しかし、エリノルが注意深くあたりを見ていると、ルイの姿が見え始めた。どうやらスピードはエーリカの方が早いようだ。
(まずい、ルイさんの方が押されてる……)
ルイの体がだんだんと血に染まっていくのがエリノルには見える。だが。ルイは諦めず懸命に戦っている。
(ルイさん…… 本当に大丈夫なの? すごい血だわ)
どんどんとルイの体から血が流れていく。それを見てエリノルは焦った。
(ダメ…… ルイさん、私がエーリカの動きを捉える前に、あなた先に死んでしまう……)
このままではルイが死んでしまう。居ても立っても居られないエリノルは自分も戦いに参戦しようと剣を構えた。が、その瞬間、あることに気づいた。
(ハッ! あれはもしかして。ルイさんの言っていた、あいつの姿ではなく。もっとあいつの動きがわかるものをってまさか!)
エリノルは目を閉じて意識を集中する。そして目をカッと見開くとスキルを発動した。
「バーンブレスト!」
エリノルの剣から勢いよく光の刃が飛び出す。その光刃が弧を描き何もない所でドン!と大きな音を立てた。

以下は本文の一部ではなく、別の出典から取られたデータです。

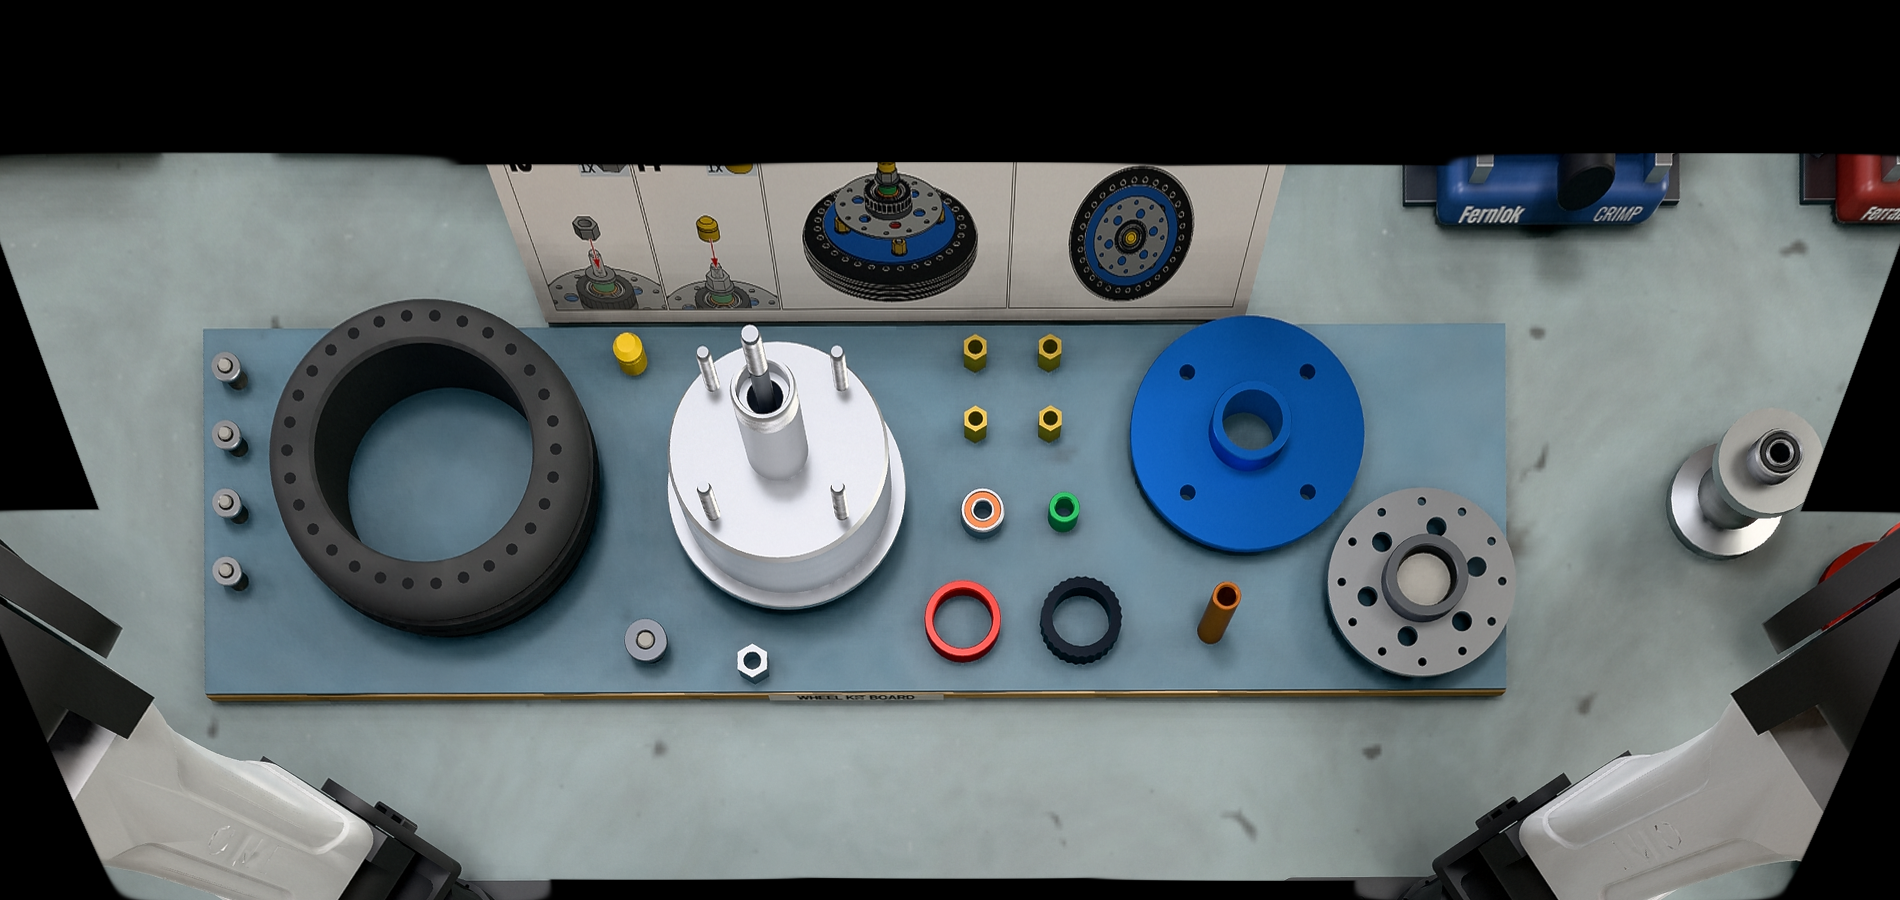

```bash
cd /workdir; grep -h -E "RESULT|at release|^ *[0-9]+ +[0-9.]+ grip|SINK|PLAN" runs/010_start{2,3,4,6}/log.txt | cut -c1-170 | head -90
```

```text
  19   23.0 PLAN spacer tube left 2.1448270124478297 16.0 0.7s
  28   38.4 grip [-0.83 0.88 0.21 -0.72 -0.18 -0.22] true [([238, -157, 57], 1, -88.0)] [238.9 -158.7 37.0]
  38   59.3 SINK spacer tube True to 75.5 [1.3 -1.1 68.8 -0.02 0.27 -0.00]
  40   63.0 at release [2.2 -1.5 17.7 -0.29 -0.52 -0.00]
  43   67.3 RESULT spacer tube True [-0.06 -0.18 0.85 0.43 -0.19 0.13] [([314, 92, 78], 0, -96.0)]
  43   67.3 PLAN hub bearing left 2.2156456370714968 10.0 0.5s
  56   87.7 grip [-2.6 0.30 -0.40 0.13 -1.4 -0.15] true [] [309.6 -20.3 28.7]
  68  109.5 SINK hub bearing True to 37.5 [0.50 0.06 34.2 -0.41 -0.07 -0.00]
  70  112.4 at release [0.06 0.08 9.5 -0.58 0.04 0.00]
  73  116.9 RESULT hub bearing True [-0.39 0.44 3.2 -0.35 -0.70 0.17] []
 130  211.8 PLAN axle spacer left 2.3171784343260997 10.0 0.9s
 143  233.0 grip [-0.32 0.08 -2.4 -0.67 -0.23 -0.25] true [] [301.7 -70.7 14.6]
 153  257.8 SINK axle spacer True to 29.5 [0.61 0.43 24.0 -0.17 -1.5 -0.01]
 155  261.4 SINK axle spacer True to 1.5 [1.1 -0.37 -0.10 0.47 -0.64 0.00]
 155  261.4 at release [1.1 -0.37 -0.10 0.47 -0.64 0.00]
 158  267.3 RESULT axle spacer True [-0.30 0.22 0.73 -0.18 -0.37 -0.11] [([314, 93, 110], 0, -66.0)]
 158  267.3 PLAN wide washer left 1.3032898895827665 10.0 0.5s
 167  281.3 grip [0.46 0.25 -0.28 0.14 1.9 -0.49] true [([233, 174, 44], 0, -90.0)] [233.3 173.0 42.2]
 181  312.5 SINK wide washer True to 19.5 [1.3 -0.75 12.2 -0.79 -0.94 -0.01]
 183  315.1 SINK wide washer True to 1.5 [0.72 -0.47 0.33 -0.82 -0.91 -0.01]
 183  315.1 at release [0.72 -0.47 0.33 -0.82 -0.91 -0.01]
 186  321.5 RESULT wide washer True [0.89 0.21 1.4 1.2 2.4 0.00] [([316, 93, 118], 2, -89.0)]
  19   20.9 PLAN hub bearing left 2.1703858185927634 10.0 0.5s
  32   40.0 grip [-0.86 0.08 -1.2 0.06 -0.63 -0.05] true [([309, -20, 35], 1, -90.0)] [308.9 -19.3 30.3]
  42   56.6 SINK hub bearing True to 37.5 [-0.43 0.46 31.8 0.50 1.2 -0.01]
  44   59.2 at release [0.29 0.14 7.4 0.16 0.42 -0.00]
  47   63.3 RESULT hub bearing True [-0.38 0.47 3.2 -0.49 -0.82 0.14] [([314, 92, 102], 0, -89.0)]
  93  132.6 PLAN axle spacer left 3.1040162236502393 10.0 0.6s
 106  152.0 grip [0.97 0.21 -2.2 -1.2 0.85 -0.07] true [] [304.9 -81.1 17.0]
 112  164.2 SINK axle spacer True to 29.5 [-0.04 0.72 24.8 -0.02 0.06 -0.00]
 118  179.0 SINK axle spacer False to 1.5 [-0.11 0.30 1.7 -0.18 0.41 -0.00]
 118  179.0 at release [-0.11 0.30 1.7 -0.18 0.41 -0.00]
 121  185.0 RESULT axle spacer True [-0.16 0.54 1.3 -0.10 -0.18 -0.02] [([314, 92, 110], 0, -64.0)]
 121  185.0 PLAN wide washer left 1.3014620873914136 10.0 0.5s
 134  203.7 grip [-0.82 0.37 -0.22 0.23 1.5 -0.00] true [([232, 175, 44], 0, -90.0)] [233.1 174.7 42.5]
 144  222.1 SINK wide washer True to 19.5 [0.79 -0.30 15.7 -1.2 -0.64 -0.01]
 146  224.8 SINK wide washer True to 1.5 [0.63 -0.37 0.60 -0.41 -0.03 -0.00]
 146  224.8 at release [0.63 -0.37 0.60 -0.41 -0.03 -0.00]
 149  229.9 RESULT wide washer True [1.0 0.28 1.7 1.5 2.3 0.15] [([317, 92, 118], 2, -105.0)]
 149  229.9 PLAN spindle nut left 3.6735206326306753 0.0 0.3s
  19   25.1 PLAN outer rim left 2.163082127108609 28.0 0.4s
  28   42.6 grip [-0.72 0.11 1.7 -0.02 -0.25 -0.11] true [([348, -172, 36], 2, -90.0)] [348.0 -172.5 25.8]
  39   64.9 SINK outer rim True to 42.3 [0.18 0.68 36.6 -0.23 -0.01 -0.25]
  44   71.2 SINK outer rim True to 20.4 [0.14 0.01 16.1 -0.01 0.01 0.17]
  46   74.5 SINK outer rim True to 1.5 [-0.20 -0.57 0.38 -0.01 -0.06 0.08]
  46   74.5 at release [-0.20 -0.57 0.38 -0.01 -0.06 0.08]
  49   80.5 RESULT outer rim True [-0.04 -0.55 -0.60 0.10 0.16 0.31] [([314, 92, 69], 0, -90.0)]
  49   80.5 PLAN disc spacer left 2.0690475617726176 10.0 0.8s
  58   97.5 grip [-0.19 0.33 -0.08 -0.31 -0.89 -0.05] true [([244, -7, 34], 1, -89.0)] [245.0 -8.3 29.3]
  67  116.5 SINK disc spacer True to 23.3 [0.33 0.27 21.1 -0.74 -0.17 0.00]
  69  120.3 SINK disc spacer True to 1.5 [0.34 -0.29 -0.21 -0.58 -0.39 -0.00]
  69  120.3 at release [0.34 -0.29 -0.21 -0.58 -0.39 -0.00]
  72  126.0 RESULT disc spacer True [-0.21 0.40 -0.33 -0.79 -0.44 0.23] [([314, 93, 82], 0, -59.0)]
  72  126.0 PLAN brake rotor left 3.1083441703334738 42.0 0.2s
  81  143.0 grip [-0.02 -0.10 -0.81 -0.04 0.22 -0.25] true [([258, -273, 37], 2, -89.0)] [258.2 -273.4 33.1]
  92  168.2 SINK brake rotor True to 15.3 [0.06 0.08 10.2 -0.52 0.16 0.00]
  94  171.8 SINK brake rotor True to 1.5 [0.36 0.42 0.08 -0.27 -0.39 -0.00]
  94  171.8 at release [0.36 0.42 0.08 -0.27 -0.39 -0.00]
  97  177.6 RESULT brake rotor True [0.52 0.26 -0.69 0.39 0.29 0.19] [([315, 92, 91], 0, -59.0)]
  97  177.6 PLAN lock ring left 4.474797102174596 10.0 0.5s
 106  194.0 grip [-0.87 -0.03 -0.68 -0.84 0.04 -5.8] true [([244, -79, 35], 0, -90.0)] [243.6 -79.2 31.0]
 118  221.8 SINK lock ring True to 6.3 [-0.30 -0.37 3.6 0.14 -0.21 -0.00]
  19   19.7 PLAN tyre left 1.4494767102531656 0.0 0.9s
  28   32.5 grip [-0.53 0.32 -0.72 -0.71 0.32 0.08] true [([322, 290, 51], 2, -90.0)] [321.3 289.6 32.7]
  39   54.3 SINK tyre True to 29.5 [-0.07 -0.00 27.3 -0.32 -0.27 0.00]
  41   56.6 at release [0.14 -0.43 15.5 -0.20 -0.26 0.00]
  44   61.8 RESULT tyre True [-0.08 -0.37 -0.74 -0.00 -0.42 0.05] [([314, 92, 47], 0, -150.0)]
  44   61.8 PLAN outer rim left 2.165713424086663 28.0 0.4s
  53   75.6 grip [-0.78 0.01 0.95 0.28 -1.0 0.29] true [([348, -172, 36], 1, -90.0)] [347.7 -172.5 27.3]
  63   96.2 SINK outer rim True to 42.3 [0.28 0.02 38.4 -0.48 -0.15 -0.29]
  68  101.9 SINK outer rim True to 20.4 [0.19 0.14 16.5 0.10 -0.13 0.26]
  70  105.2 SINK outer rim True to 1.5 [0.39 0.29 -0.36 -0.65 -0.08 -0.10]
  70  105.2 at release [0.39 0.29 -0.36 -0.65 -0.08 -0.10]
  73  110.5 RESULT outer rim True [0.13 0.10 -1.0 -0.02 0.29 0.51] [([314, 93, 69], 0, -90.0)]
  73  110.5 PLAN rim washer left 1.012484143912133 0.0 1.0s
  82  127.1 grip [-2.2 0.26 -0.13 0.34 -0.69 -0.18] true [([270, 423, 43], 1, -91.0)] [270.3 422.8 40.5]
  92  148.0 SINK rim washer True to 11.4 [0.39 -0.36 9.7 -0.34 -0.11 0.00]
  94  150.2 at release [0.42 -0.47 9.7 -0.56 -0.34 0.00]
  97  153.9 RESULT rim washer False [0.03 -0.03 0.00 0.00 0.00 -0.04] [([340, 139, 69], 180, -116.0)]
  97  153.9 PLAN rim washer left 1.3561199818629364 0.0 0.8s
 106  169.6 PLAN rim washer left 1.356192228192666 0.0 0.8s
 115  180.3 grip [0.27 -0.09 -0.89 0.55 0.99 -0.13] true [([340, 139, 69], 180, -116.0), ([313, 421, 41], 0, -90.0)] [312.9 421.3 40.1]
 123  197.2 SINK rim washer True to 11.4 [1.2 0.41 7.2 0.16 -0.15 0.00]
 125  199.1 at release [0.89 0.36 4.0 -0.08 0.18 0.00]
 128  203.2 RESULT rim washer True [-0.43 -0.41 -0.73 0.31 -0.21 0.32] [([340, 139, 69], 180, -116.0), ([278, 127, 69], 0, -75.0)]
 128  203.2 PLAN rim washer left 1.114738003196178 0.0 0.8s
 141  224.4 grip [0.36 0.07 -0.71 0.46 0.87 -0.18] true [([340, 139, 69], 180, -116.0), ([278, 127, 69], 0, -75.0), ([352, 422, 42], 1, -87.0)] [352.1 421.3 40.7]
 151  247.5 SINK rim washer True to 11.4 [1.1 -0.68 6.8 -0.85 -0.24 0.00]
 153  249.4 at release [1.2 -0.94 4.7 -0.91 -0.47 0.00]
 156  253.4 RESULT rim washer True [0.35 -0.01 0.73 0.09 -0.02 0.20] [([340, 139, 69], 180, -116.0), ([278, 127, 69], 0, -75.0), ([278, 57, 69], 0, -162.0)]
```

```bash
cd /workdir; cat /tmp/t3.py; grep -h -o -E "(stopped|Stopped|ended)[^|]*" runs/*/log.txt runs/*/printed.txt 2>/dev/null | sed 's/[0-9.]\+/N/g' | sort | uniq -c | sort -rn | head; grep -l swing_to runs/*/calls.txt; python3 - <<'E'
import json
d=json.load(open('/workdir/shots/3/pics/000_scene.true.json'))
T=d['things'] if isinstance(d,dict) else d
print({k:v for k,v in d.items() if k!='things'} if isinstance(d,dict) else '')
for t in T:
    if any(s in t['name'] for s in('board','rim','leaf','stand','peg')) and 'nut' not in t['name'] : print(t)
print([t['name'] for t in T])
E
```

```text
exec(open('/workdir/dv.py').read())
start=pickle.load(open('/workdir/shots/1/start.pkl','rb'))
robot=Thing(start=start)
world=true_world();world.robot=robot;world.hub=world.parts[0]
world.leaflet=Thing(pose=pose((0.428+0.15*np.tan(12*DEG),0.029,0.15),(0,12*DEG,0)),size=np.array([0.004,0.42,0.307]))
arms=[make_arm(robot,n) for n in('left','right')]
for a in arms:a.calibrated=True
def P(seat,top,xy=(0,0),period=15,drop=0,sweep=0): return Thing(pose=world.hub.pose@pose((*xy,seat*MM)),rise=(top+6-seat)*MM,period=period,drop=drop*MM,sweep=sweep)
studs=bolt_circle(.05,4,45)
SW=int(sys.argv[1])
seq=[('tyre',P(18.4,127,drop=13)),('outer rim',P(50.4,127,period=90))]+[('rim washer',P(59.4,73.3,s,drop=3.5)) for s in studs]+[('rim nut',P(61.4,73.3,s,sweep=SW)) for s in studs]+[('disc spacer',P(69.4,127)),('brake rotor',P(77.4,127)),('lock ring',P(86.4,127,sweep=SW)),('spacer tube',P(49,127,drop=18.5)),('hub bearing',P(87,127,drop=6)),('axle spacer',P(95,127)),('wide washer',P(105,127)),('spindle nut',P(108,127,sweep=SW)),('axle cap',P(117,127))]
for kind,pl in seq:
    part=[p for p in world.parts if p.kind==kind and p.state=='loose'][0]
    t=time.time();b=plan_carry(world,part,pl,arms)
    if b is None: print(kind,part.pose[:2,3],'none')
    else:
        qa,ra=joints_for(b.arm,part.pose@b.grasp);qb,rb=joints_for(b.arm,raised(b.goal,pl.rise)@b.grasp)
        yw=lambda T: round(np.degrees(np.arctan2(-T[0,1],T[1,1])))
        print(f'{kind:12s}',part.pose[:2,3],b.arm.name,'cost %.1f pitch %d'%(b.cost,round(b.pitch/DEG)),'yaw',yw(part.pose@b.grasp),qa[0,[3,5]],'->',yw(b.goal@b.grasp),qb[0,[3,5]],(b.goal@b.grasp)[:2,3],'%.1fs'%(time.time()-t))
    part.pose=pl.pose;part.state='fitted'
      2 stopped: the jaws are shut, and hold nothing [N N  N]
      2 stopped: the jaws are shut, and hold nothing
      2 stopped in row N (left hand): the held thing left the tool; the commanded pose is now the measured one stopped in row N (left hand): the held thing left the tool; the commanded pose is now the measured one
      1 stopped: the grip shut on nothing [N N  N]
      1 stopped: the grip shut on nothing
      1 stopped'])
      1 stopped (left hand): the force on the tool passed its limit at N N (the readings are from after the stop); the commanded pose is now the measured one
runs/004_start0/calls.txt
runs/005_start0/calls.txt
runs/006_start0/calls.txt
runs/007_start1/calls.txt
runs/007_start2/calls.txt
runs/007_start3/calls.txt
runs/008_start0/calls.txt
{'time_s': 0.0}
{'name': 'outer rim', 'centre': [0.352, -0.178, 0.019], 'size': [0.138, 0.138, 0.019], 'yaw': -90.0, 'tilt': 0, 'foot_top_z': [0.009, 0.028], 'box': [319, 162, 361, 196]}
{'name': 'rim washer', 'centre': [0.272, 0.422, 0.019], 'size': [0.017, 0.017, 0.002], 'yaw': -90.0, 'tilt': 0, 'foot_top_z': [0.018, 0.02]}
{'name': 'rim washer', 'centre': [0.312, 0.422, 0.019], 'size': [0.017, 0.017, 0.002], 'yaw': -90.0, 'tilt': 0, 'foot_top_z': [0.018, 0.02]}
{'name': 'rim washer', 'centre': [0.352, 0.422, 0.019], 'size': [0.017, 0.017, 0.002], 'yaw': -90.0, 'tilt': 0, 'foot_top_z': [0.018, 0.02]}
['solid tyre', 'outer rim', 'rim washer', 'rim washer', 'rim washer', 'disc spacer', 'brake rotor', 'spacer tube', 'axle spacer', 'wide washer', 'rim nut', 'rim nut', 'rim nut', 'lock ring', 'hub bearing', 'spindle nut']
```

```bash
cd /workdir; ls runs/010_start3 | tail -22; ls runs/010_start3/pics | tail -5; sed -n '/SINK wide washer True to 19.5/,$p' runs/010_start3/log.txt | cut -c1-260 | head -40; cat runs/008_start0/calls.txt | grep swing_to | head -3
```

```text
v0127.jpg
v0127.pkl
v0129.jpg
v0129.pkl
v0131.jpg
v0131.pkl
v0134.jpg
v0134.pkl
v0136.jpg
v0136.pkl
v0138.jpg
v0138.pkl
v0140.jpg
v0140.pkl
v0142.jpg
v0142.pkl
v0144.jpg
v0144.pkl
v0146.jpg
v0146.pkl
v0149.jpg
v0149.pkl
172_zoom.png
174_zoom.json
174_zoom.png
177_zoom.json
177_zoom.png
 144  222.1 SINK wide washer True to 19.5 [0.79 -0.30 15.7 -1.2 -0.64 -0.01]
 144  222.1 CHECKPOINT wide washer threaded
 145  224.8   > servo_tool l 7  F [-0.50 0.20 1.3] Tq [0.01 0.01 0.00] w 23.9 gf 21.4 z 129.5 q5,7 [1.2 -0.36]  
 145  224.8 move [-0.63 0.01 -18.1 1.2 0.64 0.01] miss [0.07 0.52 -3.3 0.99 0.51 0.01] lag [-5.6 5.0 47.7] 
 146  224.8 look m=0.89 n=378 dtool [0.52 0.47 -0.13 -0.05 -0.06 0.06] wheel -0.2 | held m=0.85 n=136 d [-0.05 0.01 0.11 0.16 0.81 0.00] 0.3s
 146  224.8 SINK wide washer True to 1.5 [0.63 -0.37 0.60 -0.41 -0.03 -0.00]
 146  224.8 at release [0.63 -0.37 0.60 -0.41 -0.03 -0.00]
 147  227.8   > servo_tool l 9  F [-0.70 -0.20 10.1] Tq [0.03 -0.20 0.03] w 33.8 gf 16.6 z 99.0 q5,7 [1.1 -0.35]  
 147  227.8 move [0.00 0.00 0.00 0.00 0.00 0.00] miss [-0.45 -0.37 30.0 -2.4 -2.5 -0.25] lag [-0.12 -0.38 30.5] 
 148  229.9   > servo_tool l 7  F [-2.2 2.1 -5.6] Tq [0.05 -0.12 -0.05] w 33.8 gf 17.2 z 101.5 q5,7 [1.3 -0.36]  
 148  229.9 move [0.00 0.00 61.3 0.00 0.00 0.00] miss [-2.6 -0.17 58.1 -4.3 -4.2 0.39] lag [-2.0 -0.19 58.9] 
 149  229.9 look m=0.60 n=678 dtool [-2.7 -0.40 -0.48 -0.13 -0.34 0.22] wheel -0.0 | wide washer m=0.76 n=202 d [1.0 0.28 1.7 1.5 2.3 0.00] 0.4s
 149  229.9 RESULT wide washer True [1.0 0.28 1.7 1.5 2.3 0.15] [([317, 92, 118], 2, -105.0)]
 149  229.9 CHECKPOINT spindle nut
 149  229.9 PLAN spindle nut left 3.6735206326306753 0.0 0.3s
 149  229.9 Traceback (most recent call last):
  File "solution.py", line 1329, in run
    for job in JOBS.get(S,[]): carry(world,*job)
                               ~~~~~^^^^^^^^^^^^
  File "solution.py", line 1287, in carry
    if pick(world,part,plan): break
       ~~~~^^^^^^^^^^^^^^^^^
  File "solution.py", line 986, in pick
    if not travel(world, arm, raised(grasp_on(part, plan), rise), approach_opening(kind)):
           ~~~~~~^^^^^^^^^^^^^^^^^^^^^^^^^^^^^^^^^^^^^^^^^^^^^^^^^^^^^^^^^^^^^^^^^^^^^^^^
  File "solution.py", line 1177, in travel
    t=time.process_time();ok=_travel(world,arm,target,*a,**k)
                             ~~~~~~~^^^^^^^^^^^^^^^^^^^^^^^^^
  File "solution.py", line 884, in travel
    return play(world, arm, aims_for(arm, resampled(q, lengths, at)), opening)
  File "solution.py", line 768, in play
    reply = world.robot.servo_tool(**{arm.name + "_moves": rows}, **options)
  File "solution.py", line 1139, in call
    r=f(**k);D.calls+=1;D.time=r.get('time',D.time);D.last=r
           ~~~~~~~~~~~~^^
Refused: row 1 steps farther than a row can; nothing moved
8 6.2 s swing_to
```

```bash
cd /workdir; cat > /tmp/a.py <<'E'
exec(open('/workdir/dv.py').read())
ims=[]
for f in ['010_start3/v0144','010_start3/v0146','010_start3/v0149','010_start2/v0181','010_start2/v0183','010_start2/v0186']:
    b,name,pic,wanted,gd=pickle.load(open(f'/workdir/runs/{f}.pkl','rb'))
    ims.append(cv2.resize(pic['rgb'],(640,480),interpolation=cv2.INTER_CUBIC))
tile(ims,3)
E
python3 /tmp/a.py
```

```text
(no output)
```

すると、バシュ!という音とともに血が飛び出した。まるで透明人間が姿を見せるかのようにエーリカが現れた。
「ぐあ!」
エーリカはその場にうずくまる。
「勝負あったわね」
エリノルの剣をエーリカの喉元に当てる。
「な、なぜだ。お前の目では私の速さを捉えられる訳が無いのに…… 」
エーリカが悔しそうな顔でエリノルを見ている。
「ええ、確かに私ではあなたの動きを捉えることは出来なかった。だけど、ルイさんのおかげで見えなくてもあなたの動きを捉える事が出来たわ」
「な、なに、どう言う事だ……」
エーリカが不思議そうに尋ねるとエリノルはニヤリと笑い答えた。
「それはあなたに傷つけられて流れたルイさんの血よ。それが地面に流れたおかげであなたの足跡が見えたの。それを追っていけば後はタイミングを掴むだけ」
「なるほど…… やられた……な」
先ほどまで悔しそうな顔をしていたエーリカだったがフッと笑うとそのまま倒れ事切れた。